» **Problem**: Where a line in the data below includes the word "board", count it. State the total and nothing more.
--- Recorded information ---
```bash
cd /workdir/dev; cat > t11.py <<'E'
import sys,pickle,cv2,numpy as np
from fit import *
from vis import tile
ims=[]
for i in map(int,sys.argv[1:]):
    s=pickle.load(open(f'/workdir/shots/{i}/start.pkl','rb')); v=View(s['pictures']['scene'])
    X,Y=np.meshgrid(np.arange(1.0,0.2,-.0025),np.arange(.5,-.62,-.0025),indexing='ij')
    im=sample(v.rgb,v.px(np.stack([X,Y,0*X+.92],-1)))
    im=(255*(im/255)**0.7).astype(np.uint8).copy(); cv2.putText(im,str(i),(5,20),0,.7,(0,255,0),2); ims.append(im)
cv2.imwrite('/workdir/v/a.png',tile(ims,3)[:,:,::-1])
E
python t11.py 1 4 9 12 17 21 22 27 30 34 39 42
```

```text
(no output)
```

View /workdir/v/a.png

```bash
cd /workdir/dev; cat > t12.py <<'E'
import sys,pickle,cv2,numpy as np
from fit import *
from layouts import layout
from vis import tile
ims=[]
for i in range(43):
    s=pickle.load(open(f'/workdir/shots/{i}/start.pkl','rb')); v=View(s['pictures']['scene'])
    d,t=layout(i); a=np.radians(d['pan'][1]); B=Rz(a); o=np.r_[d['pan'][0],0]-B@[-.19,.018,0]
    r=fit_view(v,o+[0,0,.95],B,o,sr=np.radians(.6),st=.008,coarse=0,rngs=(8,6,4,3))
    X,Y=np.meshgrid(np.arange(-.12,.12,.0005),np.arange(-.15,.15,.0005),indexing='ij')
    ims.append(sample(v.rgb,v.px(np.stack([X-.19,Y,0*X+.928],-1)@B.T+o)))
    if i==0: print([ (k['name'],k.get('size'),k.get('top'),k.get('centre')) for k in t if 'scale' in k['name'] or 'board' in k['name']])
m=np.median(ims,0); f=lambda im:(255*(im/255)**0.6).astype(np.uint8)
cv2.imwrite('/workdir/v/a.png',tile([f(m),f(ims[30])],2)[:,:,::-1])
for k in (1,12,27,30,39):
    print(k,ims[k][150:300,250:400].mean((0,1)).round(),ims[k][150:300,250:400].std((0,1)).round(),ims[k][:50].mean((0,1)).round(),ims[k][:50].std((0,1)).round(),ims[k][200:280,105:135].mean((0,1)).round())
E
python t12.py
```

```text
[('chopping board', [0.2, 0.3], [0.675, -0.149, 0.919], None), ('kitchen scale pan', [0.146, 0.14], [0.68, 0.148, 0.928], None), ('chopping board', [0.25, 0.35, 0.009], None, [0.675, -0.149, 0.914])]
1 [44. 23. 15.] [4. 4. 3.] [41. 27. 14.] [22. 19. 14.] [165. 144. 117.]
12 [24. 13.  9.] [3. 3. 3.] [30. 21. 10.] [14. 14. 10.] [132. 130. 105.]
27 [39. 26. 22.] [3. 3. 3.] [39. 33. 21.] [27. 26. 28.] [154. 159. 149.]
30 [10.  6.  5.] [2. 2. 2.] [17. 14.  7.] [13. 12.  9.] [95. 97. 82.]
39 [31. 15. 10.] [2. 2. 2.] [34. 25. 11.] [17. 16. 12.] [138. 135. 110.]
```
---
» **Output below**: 2